Директор улыбается жуткой смиренной улыбкой смертника.
– Пока меня на это хватает, – отвечает он с явным намерением подсластить пилюлю. Снова успокаивает, сумасшедший старый дурак. – Но скоро не будет.
– Это можно исправить, – напоминаю я.
– Собрался гонять меня по Казарме, молодой человек? – Он смотрит снисходительно, как на нашкодившего ученика, до последнего надеющегося, что его не поймали на шалости.
Я чувствую в горле знакомый, хоть и давно забытый комок, от присутствия которого вышколенное лицо каменеет и перестает выражать что-либо. Старик не заслужил моей невнятной мины. От меня он заслужил гораздо больше, чем кто бы то ни было, а я смотрю на него взглядом надзирателя и ничего не могу с собой поделать.
– Этот метод работает, – напоминаю отстраненно.
– Мы понятия не имеем, работает он или нет. Может быть, для некоторых… А может, это просто ряд случайностей.
– Мы определили эту стратегию и множество раз ее проверяли.
– Осечки были.
– Ты так говоришь, только потому что теперь это касается тебя, – холодно заявляю я. Мне совсем не хочется говорить жестоких вещей этому человеку, но его необходимо отрезвить. – Если сдашься, не сработает ни одна стратегия. И, когда дело касается учеников, ты это хорошо помнишь.
Он смотрит устало.
– Ты же понимаешь, что я не смогу выйти на плац с учениками? Я не хочу их волновать, а это не останется незамеченным. Они запаникуют.
Я выпрямляюсь.
– Переодевайся.
Директор весь вытягивается, глаза кажутся огромными на осунувшемся лице. Он ожидал от меня долгих убеждений и бесед, но это ему может дать кто угодно другой. Не я.
– Разумеется, я подожду снаружи, – киваю.
– Сейчас? – все еще не веря, спрашивает директор.
– Лучшего времени не найти, – не уступаю. – Ученики спят, сюда никто из них ночью не сунется, они и днем-то не большие любители сюда ходить.
Директор выглядит беспомощно. Я понимаю, что он хочет переспросить: «Сюда? Не в Казарму?», и киваю ему.
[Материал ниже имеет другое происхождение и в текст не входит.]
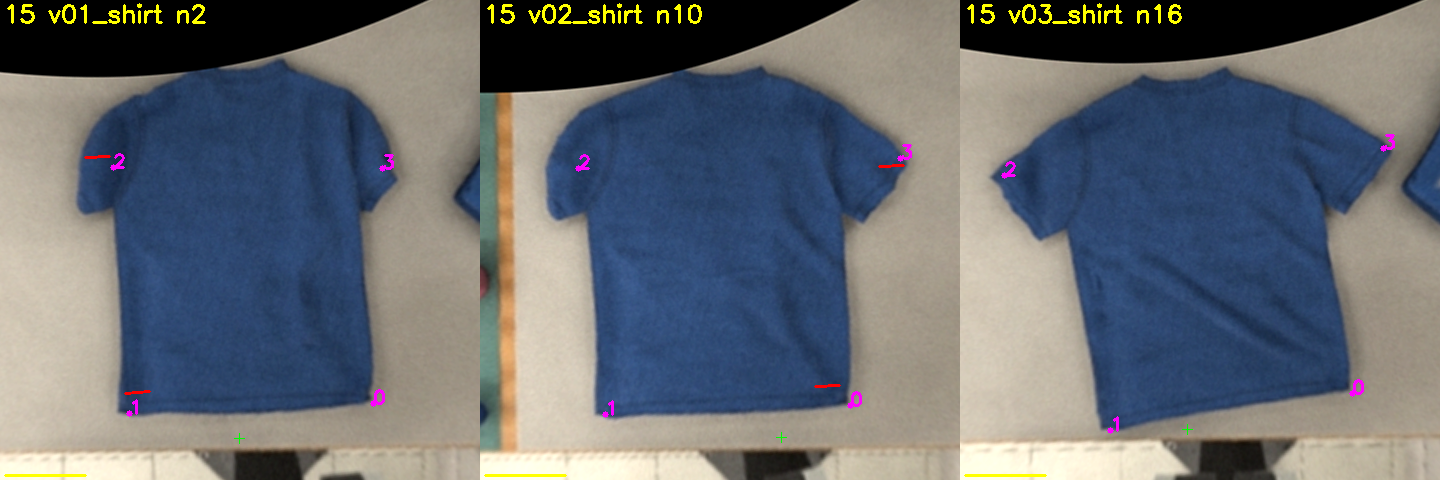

– Плац нам без надобности. Хочешь оставить его только для учеников, дело твое. Но здесь тоже пространства достаточно. – Пока он неосмысленным взглядом смотрит мимо меня, я поворачиваюсь к двери его кабинета.
Оклик директора настигает меня у самого выхода.
– Во что же мне… переодеваться? В пижаму? У меня нет спортивного костюма.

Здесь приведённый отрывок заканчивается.